Wycliffe’s solo exhibition at the Johannesburg Art Gallery opens on October 31 with a suite of more than 15 monumental new canvases elevating and celebrating the drama and exaltation of the lives of Zimbabwe’s extraordinary, ordinary women.’
“I’m very honored to win the prize this year especially because I have exhibited in South Africa for a number of years now, this really solidifies my ties with the country and the many people who support my work here,” says Mundopa. “It’s also important to me to show in museums and galleries in Africa because most of our work is exhibited abroad. As an artist who’s living and working on the continent, I think it’s important to have such platforms,” he says.
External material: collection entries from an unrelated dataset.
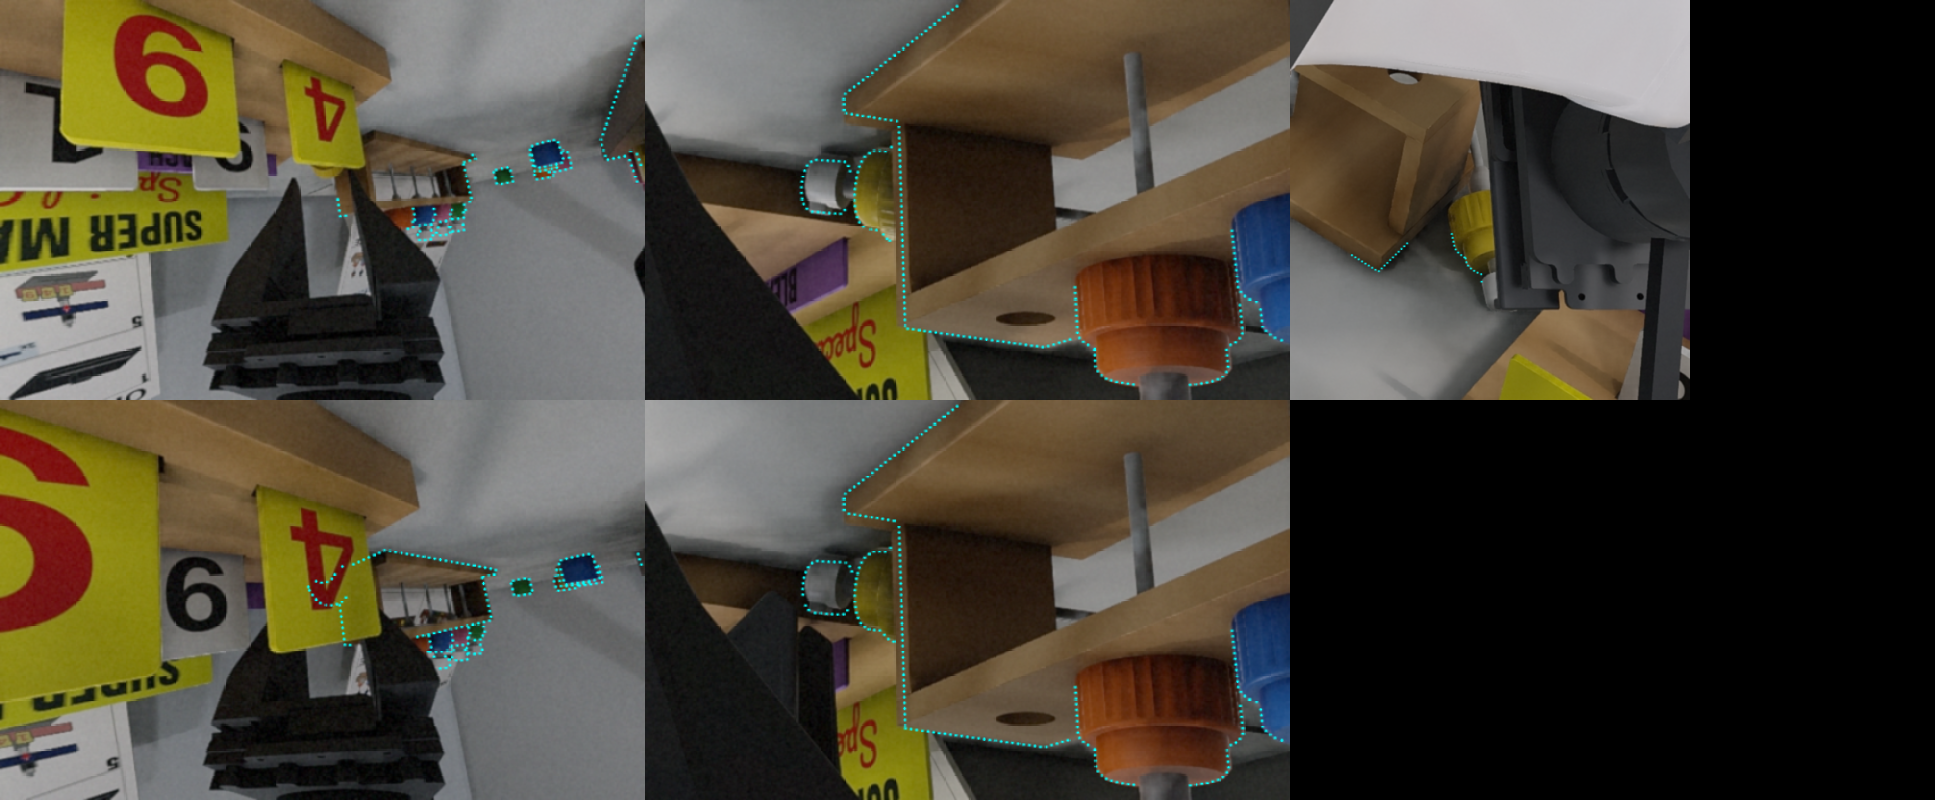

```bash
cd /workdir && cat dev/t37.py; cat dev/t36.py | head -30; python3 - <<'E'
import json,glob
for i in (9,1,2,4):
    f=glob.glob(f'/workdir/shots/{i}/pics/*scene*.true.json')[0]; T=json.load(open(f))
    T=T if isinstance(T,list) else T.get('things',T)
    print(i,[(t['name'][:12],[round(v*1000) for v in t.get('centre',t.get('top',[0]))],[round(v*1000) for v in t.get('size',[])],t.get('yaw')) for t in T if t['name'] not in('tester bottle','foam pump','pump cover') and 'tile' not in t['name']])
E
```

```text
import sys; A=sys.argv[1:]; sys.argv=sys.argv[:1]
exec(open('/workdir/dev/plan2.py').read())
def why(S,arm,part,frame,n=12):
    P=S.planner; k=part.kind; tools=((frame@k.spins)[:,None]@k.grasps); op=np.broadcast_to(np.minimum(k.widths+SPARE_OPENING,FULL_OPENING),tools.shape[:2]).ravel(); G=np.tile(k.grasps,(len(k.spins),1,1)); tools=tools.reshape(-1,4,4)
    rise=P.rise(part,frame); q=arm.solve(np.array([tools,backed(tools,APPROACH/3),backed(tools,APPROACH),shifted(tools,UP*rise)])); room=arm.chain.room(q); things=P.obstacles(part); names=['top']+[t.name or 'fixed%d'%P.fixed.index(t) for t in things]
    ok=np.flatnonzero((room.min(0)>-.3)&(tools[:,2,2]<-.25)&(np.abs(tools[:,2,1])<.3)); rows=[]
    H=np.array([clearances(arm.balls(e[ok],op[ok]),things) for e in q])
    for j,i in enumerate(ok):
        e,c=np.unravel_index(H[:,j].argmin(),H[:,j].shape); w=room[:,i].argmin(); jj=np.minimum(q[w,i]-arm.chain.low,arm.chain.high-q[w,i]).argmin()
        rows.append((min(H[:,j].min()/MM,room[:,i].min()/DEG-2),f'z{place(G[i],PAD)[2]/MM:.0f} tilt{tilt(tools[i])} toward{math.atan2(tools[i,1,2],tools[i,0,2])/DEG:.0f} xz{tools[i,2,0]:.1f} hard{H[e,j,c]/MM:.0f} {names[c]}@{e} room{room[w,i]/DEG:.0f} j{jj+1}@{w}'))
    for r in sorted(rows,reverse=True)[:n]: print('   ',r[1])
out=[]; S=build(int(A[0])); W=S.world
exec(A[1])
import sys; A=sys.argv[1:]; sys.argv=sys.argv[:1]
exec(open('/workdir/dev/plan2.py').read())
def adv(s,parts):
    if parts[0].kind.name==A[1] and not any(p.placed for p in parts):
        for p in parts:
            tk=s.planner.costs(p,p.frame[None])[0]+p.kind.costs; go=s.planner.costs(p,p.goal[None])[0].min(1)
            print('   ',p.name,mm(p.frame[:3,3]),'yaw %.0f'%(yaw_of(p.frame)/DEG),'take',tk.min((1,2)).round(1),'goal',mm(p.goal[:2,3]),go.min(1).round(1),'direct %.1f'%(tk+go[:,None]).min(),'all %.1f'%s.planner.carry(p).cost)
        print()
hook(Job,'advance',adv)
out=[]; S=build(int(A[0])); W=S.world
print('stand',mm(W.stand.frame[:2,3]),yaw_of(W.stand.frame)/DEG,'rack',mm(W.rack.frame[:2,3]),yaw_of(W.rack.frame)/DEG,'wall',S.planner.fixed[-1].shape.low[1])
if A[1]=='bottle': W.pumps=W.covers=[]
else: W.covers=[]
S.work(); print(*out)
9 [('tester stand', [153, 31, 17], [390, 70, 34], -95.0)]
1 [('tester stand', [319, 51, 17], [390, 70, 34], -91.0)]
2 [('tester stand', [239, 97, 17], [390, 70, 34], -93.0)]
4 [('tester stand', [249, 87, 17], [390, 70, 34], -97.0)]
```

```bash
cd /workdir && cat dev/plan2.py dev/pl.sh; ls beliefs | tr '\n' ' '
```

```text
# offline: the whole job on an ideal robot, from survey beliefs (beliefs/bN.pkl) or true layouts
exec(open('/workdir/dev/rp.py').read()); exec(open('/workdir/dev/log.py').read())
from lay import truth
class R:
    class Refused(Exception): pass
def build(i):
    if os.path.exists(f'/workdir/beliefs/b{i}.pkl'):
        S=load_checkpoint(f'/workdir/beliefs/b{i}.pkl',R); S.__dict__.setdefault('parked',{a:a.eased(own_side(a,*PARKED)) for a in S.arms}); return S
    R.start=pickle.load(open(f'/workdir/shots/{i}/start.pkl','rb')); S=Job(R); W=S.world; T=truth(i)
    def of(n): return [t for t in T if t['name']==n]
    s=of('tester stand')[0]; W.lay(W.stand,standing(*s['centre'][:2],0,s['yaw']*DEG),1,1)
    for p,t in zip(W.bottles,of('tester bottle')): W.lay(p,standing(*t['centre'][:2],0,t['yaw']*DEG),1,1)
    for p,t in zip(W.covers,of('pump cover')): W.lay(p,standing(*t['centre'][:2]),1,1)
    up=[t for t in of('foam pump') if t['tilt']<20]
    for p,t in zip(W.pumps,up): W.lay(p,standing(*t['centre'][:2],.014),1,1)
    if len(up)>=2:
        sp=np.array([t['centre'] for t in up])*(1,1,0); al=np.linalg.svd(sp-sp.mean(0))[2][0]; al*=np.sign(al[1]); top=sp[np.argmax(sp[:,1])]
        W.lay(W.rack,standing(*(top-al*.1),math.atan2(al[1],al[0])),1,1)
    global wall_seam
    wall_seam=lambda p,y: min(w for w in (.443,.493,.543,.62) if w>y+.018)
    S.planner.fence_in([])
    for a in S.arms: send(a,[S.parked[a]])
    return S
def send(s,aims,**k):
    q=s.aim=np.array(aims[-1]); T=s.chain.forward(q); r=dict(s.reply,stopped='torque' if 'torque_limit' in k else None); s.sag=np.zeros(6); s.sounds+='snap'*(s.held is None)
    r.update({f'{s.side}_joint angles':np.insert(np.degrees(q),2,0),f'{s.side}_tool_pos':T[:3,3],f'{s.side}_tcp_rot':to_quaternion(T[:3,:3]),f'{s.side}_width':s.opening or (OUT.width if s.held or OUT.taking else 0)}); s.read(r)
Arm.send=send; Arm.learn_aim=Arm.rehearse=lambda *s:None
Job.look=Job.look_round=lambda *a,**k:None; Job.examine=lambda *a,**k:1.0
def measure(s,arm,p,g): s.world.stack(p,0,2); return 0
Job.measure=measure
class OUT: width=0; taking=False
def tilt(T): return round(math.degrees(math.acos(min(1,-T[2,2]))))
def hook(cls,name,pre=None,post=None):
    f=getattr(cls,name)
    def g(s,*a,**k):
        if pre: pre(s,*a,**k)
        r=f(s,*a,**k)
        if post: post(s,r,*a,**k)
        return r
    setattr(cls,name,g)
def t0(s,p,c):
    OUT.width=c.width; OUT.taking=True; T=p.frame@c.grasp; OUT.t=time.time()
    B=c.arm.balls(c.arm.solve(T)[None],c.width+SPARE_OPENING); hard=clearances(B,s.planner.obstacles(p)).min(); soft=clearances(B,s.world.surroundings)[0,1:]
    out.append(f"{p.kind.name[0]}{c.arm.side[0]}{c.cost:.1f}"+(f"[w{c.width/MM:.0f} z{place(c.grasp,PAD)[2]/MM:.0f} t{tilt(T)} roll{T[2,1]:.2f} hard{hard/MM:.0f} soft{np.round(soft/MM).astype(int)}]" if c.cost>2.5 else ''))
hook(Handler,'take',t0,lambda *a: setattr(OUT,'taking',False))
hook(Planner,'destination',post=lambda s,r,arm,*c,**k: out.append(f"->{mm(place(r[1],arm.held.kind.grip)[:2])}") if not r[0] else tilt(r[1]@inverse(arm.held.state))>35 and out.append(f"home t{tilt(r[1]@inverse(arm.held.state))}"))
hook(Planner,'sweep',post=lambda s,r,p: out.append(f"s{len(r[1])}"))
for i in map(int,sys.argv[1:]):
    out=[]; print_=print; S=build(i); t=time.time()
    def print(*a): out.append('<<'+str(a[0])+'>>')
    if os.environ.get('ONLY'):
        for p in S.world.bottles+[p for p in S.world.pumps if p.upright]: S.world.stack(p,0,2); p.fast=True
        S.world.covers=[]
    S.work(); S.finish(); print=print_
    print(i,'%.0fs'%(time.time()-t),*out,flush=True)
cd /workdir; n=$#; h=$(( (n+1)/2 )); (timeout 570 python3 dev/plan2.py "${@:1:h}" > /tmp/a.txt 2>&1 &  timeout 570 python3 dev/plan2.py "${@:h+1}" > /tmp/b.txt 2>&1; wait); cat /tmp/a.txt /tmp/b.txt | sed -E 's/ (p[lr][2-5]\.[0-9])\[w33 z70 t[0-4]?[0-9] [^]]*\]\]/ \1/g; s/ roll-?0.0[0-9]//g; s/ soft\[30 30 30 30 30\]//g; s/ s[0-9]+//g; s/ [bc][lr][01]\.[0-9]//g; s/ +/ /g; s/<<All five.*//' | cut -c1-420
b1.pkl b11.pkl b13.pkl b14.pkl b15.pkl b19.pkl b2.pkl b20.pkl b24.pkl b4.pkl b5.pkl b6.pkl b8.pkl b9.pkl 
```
Committed to bearing witness to the lives of the most vulnerable in his community, his works consistently speak to social and political upheavals of life in urban Zimbabwe. In this context, the lives of women in particular frame his practice and social commentary. “I paint women mainly, not in the literal sense, but as a metaphor reflecting what happens in my society,” he explains.
Mundopa’s imagery is audacious and unapologetic, bridging vernacular visual metaphor or Harare street slang with classical genre painting compositions of Dutch masters and post-impressionistic verve in line and color. “Wycliffe Mundopa is a vivacious, upbeat, whacky colorist. His vision of Africa is life-affirming. This is evident in his convivial pleasure-loving vision, which twists provocatively into the macabre,” says FNB Art Prize judge Ashraf Jamal who is a research associate in the Art and Design Research Centre at the University of Johannesburg.”